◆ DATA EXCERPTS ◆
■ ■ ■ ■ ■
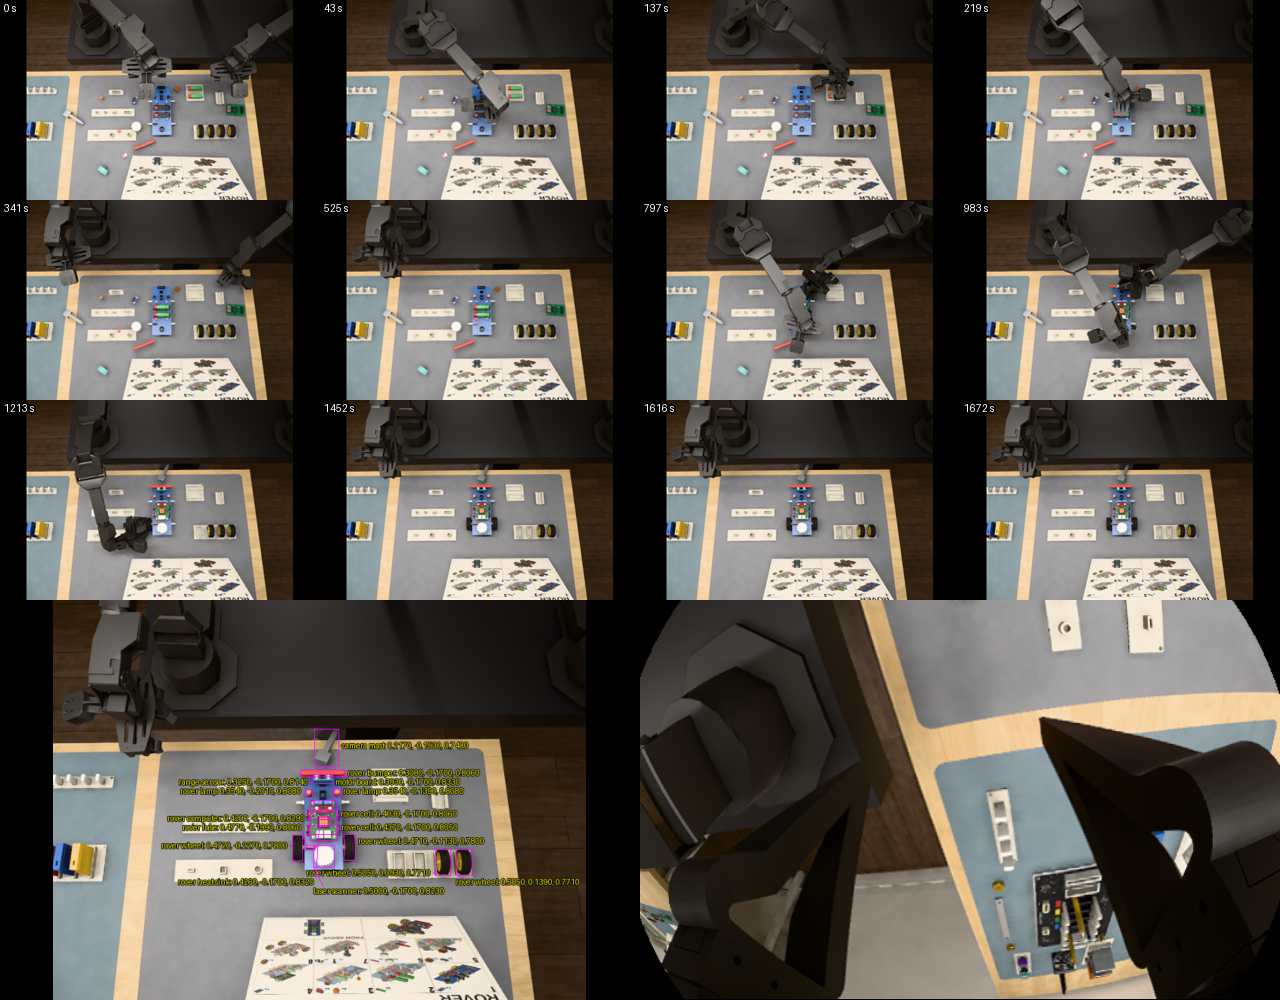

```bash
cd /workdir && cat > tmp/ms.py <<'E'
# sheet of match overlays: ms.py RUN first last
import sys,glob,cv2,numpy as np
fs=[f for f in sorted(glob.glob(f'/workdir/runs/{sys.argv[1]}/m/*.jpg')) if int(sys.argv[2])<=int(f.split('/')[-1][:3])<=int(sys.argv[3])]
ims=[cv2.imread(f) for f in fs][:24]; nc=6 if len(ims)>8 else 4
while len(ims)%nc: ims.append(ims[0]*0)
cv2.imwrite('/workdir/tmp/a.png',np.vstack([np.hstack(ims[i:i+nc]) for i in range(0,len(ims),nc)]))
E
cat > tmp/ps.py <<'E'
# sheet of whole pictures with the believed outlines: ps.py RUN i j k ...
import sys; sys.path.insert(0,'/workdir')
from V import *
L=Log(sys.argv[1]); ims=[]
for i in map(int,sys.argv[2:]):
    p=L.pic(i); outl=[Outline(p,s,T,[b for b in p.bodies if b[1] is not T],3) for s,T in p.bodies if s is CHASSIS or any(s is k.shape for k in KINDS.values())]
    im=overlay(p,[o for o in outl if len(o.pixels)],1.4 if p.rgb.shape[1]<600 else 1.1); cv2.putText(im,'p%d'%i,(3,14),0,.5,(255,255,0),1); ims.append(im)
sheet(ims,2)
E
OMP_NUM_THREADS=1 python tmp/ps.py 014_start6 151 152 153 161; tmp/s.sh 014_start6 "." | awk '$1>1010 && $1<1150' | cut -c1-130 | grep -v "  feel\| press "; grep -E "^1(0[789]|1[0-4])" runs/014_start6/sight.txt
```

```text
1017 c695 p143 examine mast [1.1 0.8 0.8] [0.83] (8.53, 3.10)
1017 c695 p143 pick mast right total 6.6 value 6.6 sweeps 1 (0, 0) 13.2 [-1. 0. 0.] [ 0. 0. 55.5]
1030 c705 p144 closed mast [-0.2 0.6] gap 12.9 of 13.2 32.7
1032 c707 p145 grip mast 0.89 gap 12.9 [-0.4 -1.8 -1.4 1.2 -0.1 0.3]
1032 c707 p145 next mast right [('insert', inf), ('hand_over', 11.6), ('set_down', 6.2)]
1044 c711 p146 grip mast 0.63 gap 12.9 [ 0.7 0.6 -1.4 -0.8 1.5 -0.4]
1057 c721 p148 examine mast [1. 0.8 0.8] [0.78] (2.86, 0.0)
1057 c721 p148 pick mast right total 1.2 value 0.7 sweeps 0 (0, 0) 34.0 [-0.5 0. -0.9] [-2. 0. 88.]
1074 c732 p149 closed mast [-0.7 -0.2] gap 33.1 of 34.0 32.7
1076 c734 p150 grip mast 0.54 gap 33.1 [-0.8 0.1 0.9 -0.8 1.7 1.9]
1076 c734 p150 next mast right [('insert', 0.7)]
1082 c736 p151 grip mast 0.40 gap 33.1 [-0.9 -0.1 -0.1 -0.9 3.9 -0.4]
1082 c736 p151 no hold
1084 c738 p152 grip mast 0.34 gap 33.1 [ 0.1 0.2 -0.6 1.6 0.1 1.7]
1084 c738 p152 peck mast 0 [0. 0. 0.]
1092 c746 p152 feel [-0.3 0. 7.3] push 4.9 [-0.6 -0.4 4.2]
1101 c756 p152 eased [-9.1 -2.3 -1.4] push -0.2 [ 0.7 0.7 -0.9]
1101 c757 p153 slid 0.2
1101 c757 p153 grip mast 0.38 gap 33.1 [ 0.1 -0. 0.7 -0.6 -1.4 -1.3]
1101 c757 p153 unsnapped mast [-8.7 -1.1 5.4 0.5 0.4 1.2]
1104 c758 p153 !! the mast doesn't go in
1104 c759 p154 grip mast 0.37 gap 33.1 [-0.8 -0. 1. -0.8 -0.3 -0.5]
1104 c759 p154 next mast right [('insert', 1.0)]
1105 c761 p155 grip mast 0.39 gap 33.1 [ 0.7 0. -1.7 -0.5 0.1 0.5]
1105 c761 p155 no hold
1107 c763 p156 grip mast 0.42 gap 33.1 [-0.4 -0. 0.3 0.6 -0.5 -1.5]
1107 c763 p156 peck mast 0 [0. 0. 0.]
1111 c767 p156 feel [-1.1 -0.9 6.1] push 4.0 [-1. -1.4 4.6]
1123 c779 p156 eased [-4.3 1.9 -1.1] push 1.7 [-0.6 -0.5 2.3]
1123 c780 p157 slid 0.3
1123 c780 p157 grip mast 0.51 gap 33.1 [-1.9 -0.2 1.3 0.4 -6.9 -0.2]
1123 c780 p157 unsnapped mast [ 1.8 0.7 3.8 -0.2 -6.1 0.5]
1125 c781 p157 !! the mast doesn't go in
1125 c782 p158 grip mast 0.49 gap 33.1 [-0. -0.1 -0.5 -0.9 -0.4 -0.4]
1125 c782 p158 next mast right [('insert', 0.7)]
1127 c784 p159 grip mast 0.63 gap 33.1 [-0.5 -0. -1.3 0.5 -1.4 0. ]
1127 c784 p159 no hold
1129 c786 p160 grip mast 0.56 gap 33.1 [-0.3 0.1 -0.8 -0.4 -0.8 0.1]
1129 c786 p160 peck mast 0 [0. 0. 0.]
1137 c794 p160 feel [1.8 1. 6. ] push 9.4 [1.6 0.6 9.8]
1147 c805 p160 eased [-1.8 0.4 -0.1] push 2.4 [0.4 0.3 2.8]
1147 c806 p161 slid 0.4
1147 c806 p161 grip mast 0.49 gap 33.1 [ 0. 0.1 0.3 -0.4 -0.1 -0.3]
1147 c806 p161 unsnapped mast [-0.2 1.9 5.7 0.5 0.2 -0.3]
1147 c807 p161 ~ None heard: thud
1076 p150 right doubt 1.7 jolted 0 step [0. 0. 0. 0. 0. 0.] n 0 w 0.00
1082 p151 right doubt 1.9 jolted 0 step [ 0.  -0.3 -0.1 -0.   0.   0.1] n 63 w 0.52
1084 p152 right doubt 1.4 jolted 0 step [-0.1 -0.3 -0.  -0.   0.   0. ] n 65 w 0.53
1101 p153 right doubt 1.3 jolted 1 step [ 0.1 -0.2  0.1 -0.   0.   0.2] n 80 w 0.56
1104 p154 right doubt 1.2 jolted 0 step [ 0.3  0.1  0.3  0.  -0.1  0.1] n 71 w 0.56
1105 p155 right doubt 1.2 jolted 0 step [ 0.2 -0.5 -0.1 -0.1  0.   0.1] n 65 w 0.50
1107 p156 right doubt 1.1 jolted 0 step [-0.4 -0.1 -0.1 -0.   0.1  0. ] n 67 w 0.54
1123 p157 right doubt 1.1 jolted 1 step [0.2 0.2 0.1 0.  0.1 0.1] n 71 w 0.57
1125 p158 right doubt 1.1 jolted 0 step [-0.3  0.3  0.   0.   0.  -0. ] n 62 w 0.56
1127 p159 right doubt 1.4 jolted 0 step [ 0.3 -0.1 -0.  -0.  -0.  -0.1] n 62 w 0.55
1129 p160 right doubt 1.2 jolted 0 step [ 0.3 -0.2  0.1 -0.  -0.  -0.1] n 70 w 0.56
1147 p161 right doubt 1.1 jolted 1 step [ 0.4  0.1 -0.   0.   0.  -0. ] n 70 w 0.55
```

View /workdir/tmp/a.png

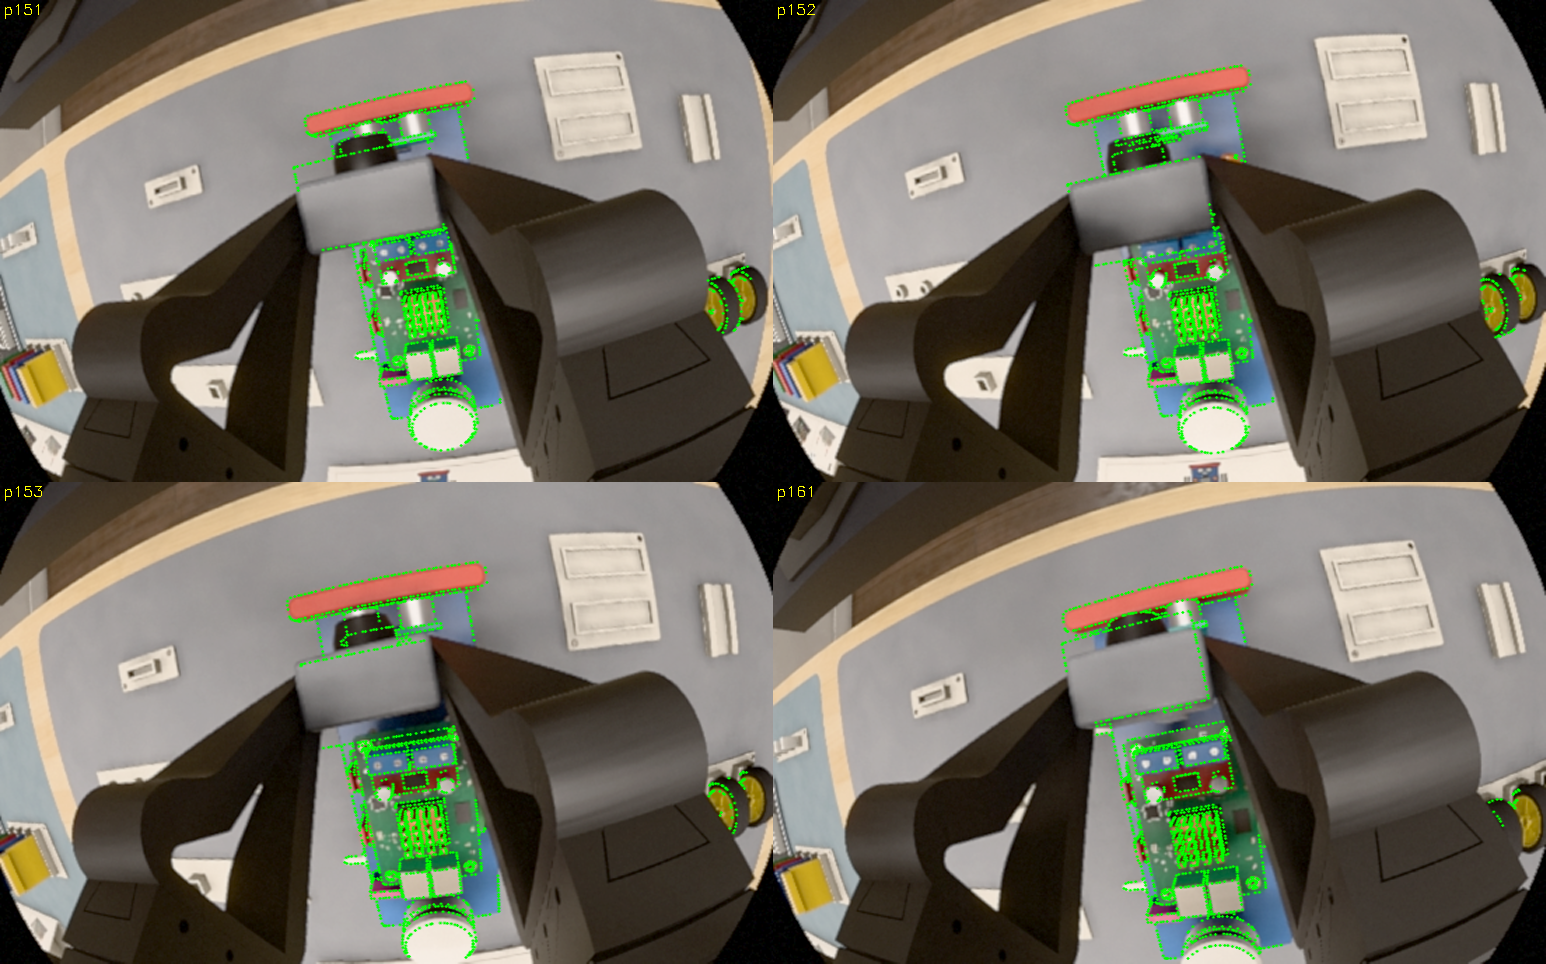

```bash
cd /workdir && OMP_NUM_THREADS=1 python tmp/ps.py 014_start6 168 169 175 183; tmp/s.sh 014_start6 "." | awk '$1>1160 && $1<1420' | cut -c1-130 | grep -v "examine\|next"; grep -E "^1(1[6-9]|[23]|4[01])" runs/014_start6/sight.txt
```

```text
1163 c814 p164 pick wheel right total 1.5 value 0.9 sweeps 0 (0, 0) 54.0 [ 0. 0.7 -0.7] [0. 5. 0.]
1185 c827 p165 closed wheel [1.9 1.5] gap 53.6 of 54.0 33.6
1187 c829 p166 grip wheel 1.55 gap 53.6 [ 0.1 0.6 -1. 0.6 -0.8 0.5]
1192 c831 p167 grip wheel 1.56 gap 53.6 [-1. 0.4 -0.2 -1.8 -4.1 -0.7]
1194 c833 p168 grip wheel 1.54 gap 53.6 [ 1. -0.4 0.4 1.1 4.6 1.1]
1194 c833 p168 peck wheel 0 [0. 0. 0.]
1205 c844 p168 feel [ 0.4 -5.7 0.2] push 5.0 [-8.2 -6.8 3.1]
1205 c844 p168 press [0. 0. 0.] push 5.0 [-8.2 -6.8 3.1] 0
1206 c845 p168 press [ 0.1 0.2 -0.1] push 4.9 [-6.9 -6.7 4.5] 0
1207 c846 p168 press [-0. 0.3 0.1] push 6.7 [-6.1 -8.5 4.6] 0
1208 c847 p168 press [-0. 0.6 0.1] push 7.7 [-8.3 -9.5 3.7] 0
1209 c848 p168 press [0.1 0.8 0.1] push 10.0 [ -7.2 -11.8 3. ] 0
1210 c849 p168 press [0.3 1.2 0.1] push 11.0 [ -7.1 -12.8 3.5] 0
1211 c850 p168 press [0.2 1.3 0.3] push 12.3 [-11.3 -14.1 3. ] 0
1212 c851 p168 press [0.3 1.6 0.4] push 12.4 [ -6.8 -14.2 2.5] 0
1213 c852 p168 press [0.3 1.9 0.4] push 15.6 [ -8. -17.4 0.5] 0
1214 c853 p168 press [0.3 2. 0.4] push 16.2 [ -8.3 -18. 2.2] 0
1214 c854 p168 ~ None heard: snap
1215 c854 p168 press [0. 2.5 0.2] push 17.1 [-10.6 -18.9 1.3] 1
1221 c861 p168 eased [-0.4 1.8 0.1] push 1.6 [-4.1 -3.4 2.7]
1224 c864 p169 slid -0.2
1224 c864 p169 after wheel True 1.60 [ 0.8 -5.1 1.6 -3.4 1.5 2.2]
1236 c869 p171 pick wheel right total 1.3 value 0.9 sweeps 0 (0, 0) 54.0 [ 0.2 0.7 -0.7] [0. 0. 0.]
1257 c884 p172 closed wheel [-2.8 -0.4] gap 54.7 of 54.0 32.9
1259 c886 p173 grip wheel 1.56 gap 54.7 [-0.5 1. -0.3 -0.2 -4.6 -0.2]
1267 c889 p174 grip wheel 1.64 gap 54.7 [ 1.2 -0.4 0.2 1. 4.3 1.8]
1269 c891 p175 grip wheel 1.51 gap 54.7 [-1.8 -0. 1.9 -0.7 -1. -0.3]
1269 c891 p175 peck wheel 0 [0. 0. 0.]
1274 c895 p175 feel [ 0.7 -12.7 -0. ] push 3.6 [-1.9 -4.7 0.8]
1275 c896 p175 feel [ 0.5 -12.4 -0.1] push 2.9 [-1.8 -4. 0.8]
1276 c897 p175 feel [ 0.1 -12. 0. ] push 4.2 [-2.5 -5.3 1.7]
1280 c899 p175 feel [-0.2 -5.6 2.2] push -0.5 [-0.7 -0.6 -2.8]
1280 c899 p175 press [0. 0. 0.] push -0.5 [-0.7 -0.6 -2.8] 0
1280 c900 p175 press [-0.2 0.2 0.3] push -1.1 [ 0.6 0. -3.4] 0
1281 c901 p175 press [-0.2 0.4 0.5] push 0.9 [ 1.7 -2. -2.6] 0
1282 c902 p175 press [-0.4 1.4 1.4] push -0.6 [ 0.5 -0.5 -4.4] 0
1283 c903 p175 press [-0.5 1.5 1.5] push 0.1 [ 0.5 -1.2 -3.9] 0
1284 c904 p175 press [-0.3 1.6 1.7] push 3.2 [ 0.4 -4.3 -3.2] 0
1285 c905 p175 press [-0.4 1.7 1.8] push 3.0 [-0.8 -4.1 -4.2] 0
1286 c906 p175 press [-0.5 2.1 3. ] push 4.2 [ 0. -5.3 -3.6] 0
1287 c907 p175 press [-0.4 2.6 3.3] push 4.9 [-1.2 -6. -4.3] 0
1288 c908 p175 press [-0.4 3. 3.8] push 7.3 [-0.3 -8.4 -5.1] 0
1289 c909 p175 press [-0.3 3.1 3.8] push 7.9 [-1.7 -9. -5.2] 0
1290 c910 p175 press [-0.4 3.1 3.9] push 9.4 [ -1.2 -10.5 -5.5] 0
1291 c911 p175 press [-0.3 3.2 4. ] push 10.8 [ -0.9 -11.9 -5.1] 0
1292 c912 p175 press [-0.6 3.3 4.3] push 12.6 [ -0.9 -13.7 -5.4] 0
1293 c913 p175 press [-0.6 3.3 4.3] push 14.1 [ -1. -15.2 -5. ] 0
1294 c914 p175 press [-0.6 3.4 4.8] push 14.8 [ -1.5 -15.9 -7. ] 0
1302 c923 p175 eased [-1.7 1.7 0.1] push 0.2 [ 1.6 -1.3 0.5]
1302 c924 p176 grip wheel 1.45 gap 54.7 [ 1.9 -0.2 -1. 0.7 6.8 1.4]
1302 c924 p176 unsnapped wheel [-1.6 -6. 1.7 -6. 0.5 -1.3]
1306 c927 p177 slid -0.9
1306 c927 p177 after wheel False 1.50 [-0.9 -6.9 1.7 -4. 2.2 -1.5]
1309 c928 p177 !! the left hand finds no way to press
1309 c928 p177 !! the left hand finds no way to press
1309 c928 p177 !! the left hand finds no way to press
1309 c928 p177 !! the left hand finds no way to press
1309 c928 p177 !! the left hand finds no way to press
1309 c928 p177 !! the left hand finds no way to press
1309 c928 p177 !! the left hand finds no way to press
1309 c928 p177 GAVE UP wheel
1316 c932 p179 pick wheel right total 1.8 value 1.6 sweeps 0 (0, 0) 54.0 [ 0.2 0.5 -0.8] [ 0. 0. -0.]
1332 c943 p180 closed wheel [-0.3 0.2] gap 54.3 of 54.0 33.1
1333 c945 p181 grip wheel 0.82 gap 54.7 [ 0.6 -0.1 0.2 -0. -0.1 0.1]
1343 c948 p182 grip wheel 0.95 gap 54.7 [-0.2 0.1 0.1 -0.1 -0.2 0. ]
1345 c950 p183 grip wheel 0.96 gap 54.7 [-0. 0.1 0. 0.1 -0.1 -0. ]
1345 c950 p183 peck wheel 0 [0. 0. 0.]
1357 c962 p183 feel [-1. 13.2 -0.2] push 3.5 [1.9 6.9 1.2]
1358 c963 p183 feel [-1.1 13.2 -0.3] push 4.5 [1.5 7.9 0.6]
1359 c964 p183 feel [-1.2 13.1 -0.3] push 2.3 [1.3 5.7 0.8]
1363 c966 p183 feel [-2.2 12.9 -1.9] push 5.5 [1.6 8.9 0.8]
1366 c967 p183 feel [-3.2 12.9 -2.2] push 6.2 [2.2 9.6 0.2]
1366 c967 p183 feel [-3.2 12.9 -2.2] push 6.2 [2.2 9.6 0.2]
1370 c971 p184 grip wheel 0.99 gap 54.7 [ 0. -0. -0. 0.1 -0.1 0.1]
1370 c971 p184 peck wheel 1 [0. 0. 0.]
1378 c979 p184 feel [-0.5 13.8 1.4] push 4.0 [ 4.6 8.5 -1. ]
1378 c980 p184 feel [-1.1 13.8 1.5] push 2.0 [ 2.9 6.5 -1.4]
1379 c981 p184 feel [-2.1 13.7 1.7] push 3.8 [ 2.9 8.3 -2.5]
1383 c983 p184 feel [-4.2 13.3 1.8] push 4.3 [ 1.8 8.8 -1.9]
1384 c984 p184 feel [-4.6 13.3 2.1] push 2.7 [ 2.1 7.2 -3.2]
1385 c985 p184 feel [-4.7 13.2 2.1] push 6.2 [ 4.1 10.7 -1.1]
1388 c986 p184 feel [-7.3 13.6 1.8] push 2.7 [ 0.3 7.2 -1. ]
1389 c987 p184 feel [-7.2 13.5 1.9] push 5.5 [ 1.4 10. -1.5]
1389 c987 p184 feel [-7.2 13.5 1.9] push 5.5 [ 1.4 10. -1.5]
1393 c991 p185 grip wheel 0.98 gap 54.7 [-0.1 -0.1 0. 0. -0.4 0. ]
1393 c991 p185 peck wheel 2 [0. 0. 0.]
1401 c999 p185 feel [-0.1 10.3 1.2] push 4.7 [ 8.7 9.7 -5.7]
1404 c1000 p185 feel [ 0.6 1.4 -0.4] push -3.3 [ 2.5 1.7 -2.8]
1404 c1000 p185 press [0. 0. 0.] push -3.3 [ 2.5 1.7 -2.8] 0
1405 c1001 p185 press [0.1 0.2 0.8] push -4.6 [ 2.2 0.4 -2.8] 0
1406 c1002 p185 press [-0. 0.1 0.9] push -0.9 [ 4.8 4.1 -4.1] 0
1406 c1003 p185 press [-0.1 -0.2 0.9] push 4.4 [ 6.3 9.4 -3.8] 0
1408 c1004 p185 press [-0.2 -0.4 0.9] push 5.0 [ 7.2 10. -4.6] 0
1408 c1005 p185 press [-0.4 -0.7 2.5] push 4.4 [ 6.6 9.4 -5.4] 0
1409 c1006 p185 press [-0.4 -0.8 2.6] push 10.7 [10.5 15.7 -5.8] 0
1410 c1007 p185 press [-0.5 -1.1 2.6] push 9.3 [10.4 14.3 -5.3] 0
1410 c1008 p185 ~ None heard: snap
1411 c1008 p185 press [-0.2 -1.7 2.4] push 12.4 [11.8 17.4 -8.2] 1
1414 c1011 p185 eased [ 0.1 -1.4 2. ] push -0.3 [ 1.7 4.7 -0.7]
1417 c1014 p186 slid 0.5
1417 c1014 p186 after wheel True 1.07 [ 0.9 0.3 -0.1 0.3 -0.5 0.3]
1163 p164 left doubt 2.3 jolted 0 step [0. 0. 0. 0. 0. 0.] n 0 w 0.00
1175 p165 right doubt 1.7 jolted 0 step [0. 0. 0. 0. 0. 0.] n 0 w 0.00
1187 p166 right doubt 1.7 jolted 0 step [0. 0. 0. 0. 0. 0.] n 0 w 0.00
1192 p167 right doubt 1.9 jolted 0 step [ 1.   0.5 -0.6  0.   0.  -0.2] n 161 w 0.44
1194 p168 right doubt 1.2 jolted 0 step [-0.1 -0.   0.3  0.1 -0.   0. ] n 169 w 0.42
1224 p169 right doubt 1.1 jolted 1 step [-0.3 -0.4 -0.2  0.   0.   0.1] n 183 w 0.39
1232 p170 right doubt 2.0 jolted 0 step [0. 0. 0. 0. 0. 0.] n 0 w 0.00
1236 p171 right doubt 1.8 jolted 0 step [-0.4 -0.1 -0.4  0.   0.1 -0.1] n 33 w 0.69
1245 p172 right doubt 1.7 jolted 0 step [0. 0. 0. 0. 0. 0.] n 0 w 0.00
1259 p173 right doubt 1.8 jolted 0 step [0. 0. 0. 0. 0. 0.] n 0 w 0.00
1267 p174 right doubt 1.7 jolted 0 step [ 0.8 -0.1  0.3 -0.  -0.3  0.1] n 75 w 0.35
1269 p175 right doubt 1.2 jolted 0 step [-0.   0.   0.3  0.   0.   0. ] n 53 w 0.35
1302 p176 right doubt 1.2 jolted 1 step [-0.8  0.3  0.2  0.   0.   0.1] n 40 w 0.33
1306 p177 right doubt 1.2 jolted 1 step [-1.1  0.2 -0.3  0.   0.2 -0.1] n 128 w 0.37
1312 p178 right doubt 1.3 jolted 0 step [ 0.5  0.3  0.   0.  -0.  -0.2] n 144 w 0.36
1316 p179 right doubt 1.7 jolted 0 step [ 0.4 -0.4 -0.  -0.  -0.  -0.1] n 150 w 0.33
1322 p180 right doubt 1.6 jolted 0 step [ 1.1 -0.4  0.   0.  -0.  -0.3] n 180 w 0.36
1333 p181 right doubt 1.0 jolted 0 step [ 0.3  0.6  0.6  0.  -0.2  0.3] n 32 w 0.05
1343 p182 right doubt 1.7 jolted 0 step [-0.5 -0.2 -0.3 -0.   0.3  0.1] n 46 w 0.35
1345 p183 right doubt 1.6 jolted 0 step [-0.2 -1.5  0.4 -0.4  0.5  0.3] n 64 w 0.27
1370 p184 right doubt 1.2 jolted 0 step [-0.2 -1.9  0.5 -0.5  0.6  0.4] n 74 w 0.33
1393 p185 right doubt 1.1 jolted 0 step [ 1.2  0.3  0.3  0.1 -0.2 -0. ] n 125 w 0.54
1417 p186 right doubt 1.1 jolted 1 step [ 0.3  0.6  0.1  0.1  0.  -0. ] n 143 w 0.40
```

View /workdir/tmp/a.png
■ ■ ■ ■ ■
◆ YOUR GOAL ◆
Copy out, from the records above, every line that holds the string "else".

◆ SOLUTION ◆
ims=[cv2.imread(f) for f in fs][:24]; nc=6 if len(ims)>8 else 4
    im=overlay(p,[o for o in outl if len(o.pixels)],1.4 if p.rgb.shape[1]<600 else 1.1); cv2.putText(im,'p%d'%i,(3,14),0,.5,(255,255,0),1); ims.append(im)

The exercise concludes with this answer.